Le secteur touristique a parfois été la cible principale d'attaques terroristes. Ce qui a fait chuter les arrivées de touristes étrangers. Le Maghreb sera la région la plus touchée en 2015. Une attaque terroriste fait perdre entre 0,5% et 0,8% de croissance à un pays, d'après l’agence de notation Moody’s. En Afrique de l'est, c'est le secteur touristique kényan qui en a souffert le plus ces dernières annéest. Entre 2011 et 2017, le pays a connu en moyenne soixante attaques, menées chaque année par différents groupes. Ce qui a eu un impact énorme sur la fréquentation touristique.  Le secteur représente plus de 9% du PIB du Kenya. En Afrique centrale, c'est le nord du Cameroun qui va subir  les incursions du groupe Boko-Haram depuis 2013, une région très touristique, plombant les performances et les perspectives du secteur touristique du pays.

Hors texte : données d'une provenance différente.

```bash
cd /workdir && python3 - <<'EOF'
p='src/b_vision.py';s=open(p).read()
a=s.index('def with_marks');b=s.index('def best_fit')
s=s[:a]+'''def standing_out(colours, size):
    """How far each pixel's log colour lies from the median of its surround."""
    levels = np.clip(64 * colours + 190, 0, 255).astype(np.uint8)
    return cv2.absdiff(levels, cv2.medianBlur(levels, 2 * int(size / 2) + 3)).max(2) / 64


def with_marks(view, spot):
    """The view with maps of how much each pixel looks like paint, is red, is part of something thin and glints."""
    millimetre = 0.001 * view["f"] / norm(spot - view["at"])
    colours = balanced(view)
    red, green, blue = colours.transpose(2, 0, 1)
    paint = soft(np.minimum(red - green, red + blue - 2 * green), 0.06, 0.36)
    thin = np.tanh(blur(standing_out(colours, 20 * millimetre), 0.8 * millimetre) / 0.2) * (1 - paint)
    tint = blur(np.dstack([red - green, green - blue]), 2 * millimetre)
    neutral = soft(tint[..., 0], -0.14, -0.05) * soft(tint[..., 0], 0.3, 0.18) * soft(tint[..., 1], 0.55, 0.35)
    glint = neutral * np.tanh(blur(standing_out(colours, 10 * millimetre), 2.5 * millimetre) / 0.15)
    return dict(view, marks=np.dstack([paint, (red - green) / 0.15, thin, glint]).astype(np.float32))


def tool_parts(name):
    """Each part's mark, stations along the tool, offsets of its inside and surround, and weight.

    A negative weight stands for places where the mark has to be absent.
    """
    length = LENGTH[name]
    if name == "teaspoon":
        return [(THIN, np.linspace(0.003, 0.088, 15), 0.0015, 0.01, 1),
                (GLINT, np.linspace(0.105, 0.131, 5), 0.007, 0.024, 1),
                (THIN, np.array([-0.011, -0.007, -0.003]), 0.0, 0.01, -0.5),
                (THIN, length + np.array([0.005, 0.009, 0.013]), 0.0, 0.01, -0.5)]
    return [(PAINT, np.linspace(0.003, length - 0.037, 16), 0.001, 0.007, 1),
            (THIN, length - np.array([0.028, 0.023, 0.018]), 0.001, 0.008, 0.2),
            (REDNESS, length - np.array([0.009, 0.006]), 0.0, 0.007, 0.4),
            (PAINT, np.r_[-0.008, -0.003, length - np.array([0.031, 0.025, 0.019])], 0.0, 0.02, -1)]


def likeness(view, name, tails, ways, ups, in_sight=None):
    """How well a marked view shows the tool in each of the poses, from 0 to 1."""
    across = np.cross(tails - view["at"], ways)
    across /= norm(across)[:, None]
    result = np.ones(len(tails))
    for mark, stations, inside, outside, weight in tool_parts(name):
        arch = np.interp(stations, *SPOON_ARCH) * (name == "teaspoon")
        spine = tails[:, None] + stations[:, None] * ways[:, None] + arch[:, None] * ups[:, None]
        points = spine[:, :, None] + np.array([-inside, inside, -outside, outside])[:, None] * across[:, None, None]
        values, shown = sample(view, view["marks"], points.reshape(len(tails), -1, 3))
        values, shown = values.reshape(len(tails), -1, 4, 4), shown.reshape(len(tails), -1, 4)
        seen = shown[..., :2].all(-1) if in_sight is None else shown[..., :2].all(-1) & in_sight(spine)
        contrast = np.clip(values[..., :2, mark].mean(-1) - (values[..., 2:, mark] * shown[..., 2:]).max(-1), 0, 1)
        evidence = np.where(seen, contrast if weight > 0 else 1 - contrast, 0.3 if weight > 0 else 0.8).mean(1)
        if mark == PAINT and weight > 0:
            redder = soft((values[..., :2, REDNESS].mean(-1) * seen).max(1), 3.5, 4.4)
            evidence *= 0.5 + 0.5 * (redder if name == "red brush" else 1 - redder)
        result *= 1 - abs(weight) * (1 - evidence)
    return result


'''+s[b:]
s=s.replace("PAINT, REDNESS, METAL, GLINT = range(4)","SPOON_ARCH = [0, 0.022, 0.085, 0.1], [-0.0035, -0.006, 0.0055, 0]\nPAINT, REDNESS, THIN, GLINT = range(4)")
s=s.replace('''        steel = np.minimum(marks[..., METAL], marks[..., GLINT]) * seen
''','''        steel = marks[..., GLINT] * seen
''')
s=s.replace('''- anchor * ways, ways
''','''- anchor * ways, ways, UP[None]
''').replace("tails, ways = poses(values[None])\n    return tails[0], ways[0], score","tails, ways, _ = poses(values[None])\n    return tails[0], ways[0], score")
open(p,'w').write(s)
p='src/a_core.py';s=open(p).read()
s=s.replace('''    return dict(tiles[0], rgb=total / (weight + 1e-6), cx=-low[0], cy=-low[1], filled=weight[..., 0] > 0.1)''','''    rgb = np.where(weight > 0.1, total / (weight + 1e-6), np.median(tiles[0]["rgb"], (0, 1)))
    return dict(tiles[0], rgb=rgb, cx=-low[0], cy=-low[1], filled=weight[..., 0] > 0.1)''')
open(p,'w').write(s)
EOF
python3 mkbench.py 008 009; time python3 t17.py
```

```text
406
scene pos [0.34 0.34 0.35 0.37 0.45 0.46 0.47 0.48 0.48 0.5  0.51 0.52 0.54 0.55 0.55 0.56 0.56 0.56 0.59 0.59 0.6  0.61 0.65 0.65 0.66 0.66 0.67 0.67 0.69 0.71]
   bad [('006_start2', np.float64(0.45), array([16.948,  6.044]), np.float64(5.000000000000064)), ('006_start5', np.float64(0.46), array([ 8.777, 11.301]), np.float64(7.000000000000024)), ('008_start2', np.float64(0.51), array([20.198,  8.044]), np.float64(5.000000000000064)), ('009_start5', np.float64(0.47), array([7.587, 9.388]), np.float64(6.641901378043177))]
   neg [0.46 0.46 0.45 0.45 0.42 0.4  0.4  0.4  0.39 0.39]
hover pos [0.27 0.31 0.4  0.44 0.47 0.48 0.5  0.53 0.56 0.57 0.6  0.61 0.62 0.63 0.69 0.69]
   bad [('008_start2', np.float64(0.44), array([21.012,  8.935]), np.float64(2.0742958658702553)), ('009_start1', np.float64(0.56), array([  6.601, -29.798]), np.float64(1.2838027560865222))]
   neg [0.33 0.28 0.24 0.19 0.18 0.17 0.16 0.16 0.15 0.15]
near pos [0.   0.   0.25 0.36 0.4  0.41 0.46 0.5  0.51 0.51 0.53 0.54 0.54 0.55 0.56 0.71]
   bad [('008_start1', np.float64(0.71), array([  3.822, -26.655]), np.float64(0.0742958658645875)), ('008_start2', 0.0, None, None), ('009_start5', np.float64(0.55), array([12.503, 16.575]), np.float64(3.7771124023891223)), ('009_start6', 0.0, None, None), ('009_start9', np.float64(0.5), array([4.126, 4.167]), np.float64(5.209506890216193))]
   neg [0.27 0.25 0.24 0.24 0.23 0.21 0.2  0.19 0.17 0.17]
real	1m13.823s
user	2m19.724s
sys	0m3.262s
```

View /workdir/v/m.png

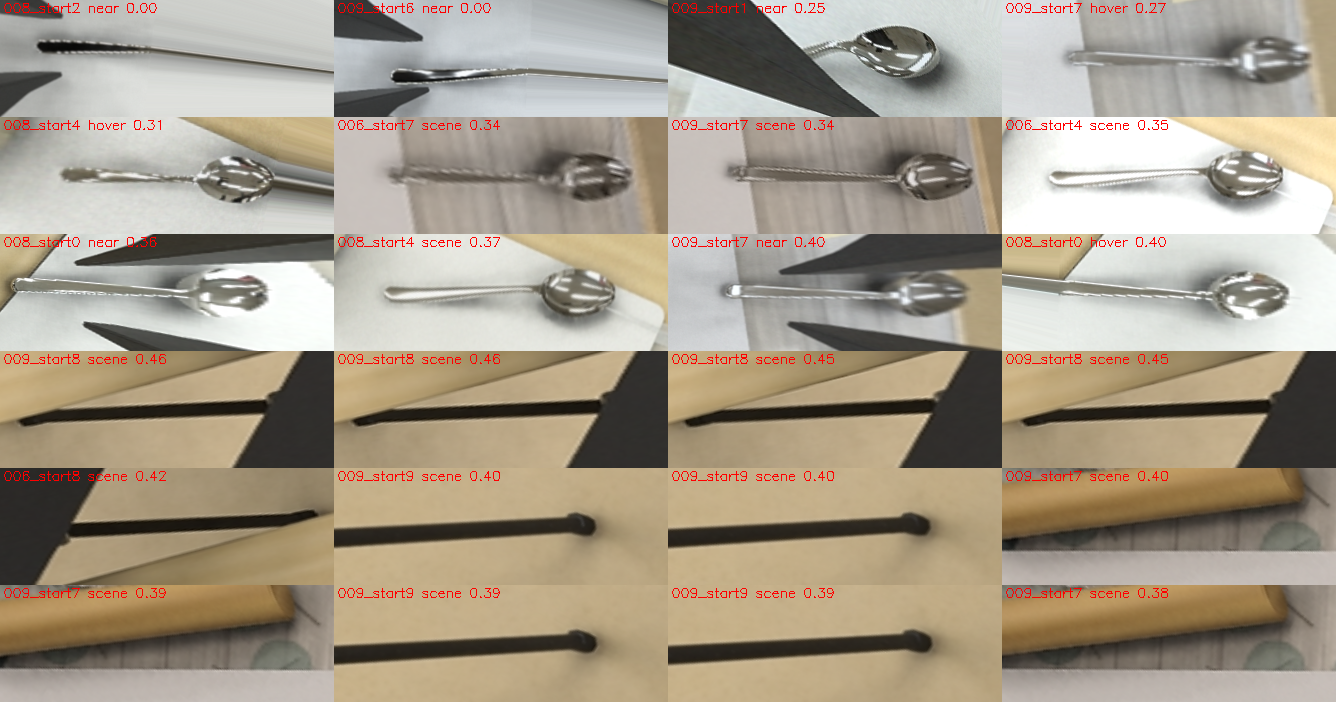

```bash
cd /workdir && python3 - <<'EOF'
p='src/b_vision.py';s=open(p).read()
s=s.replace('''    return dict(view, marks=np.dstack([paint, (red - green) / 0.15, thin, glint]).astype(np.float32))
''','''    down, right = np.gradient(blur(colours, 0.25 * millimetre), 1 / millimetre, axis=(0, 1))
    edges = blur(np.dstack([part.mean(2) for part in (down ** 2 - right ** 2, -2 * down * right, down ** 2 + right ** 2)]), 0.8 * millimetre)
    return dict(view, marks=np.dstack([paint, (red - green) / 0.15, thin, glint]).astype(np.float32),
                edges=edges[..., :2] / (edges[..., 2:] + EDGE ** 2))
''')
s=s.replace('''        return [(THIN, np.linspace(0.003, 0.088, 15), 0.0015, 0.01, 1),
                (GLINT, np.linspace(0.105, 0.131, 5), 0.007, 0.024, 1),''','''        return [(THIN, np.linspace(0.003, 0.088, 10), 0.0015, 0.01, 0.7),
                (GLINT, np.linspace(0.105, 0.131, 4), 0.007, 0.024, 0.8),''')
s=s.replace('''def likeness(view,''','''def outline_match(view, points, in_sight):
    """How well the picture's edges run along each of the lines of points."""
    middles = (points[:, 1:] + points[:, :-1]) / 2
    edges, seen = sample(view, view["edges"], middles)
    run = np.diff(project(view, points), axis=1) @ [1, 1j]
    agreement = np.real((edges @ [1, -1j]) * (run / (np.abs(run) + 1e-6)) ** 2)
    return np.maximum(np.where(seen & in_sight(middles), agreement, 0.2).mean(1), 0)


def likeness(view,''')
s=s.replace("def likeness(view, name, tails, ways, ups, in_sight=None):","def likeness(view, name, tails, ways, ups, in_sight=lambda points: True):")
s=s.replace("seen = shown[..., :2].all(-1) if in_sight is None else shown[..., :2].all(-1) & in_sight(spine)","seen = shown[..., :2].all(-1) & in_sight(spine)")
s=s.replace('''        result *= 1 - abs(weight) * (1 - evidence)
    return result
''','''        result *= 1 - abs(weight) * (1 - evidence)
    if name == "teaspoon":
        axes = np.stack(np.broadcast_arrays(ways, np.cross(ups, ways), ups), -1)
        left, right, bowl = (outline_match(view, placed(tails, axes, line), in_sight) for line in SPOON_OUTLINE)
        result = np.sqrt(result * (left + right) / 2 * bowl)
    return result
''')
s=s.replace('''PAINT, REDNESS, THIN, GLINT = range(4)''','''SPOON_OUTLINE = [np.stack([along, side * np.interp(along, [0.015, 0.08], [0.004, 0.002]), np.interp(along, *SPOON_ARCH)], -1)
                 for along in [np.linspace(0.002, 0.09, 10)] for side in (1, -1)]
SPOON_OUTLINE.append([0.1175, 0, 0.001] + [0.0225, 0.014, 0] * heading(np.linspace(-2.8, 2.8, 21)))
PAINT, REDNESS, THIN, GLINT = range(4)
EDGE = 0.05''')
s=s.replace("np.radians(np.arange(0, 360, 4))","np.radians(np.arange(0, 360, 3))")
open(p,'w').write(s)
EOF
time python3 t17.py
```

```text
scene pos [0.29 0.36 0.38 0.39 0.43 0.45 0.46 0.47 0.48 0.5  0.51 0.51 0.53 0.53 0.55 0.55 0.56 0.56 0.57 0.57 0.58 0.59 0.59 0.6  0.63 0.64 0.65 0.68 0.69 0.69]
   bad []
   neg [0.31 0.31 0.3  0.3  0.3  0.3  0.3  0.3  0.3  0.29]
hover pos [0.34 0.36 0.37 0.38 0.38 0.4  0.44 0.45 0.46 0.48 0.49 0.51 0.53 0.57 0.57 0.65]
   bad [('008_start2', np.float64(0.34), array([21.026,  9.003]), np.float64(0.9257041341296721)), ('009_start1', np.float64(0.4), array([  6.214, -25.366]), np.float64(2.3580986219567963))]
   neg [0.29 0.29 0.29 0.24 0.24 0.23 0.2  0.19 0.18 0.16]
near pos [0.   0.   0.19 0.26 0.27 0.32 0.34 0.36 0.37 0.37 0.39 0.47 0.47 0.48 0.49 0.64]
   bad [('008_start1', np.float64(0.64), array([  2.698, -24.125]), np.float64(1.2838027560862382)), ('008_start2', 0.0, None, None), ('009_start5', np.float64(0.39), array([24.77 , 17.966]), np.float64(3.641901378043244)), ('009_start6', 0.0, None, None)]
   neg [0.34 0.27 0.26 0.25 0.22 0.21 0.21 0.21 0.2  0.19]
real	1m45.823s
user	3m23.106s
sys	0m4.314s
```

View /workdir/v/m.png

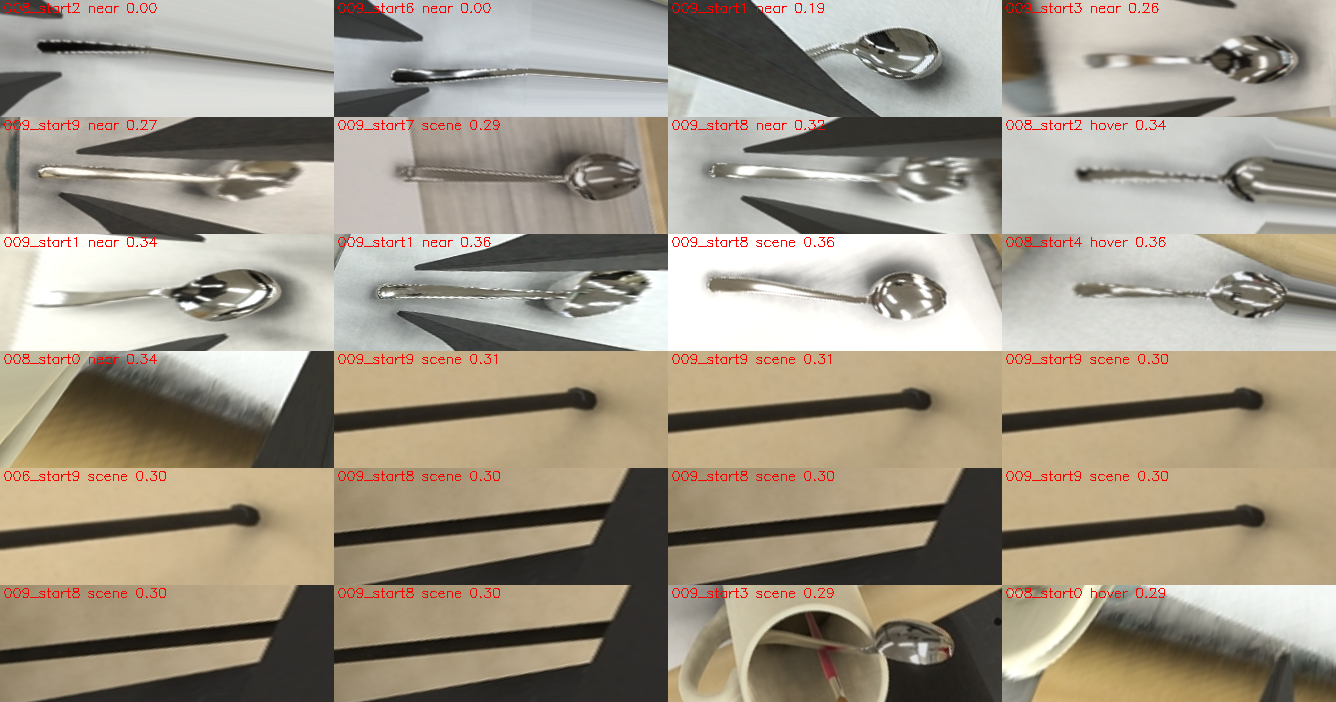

Le taux d’occupation de certains hôtels au Cameroun serait passé de 90% à 30% en 2014 suite aux attaques de Boko-Haram, d'après le gouvernement camerounais. La région ouest-africaine a également vu son secteur touristique touché par les attaques terroristes, notamment au Nigeria, Mali, Burkina-Faso ou en Côte d’Ivoire. En 2015, l’Union économique et monétaire ouest-africaine (Uémoa) indiquait que l’activité touristique dans la région avait chuté de 6% par rapport  à 2014. Un recul du flux touristique lié au contexte sécuritaire après les différentes attaques terroristes, faisant chuter les recettes touristiques de 3%. Cette vague terroriste s'est  propagée jusqu’aux pays du golfe de Guinée, précisément le Bénin où deux touristes français étaient enlevés, catégorisant en ''zone rouge'', le parc de la Pendjari, joyau de l’industrie touristique du pays.

Des réponses inadaptées

Certains pays ont renforcé leurs systèmes sécuritaires liés aux sites touristiques à coup de campagnes publicitaires. En Afrique de l'ouest, la résurgence des attaques terroristes a entraîné la création du groupe G5 Sahel, dont la stratégie est à la fois sécuritaire, économique et sociale. D’autres pays moins touchés par le fléau ont mis en place des stratégies préventives, le long de leurs frontières avec des Etats durement touchés. C'est le cas de la Côte d’ivoire, du Bénin et du Ghana. Le renforcement de la sécurité, la construction des infrastructures et les campagnes de promotion publicitaires, eux seuls, ont ont été inefficaces pour réduire l’impact des attaques terroristes sur le tourisme africain. Des observateurs pensent que la forte dépendance du tourisme africain par rapport aux visiteurs étrangers expose ce secteur à plusieurs risques. C’est pourquoi l’Uémoa veut miser sur la promotion du tourisme au sein de son '' marché intérieur'', pour permettre aux huit pays de la région de profiter d’un marché potentiel de plus de quatre-vingt-dix millions d’habitants. Avec le processus d’intégration en cours, à travers notamment la création d’un marché unique du transport aérien, les Africains pourraient devenir les principaux moteurs de l’industrie touristique de leur continent.